Beautiful archival presentation in 19th-century frame. Fine.
One of the most celebrated of twentieth-century natural history painters, David
Reid-Henry had a profound knowledge of birds of prey, as well as a highly evolved
talent for creating detailed and engaging bird paintings. He was essentially self-taught,
except for occasional tutorials from his father, also a wildlife artist, on the
fine art of drawing birds. As a young boy in England, he had no binoculars, relying
instead on fieldcraft to approach birds closely and on memory and field sketches
as the basis for his paintings.
Following a tour of duty in the British military during World War II, he soon
gained a solid reputation as an illustrator of books on wildlife, specializing
in bird pictures. As his skills continued to develop, especially in the latter
years of his short life (he died at 58), “he made few field sketches,”
according to Nicholas Hammond. “Instead, he relied on his power to concentrate
on the subject—he would spend hours watching through binoculars, taking
his feel of his surroundings as well as the details. He had a photographic memory,
which enabled him to return to base, recall what he had seen and commit it to
paper in a series of sketches . . . . Detail was most important to Reid-Henry
and for this reason he preferred working in opaque colours, oils, gouache or tempera,
rather than watercolour.”
Reid-Henry’s style was fresh, and his facility at the meticulous rendering
of both animals and their surroundings is evident in the gouache-and-watercolor
painting offered here.
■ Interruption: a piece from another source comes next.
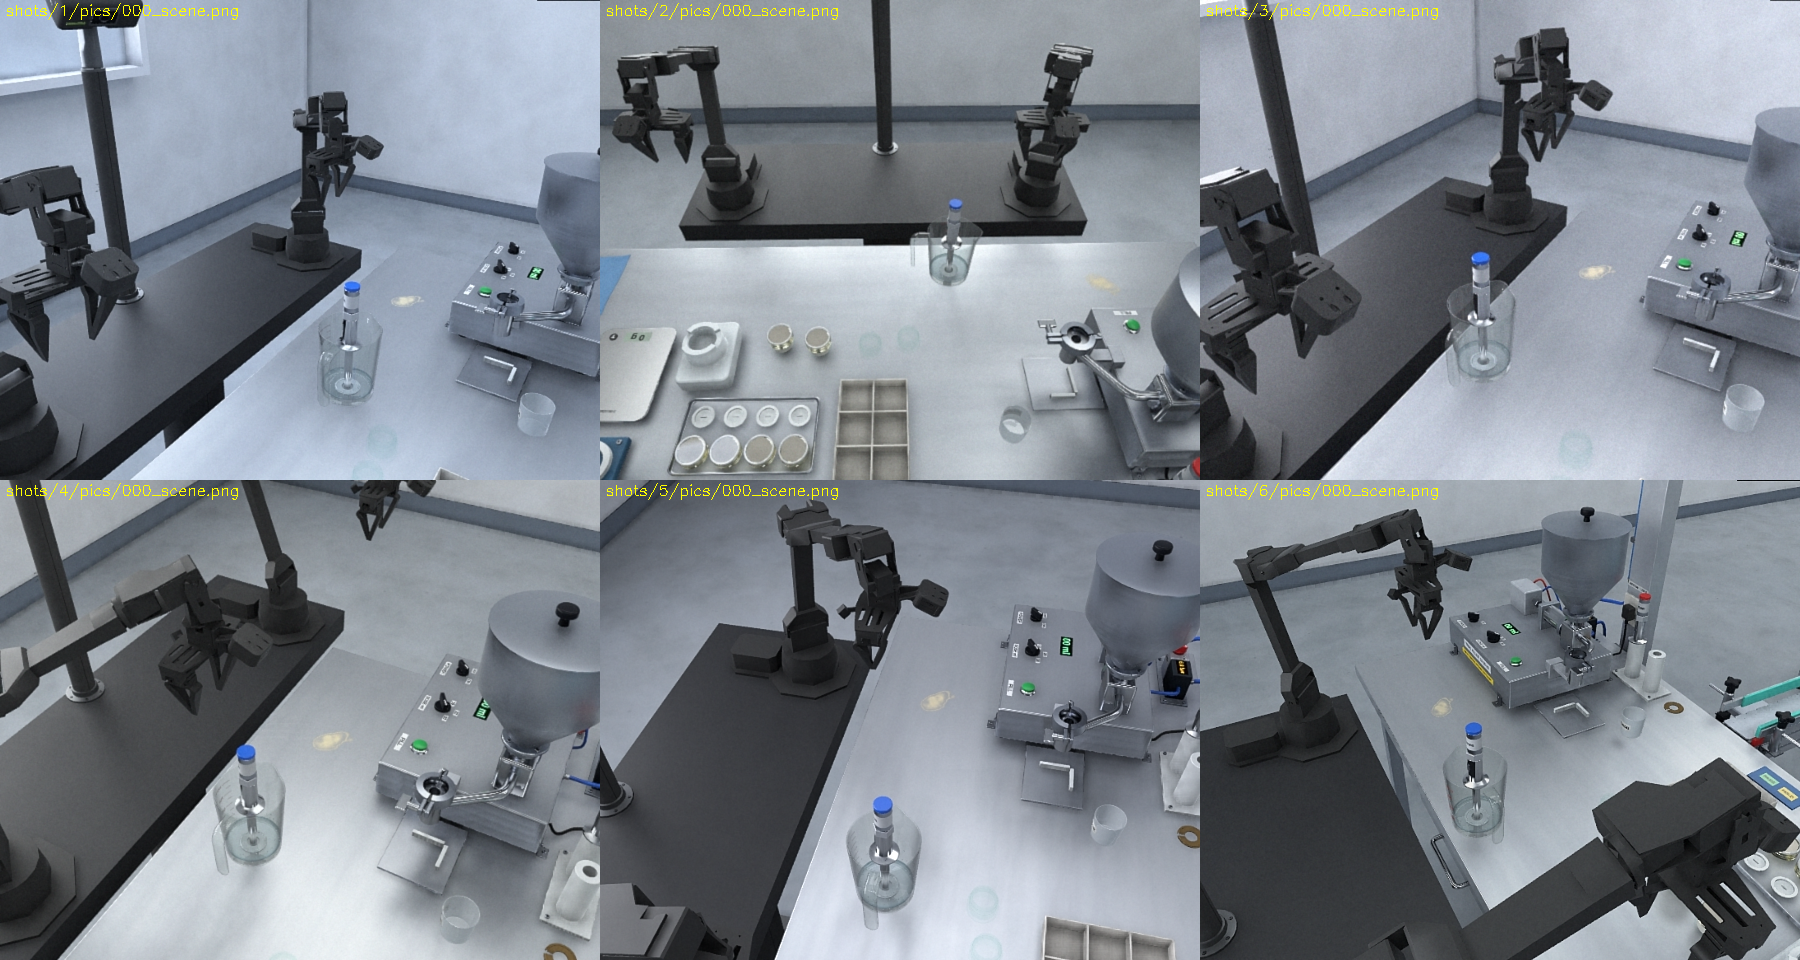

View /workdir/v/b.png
A sea eagle clutching his dead Mallard prey triumphantly
perches on a rocky outcropping overlooking a dramatic seascape. An intriguing
scene of avian interaction emerges from a geologically precise setting: a crow
sitting on a ledge scolds the eagle, as seagulls encircle rugged coastal rocks
below. The detail is breathtaking, but it is Reid-Henry’s talent at painting
“birds that really lived” that makes his art, according to Hammond,
“most unusual among the work of wildlife artists.”
A superb, well-developed dry brush portrait of a beautiful sea eagle by one of
the masters of wildlife painting.
Ref.: Nicholas Hammond, Twentieth-Century Wildlife Artists (Woodstock,
New York: The Overlook Press, 1986), pp. 101–102.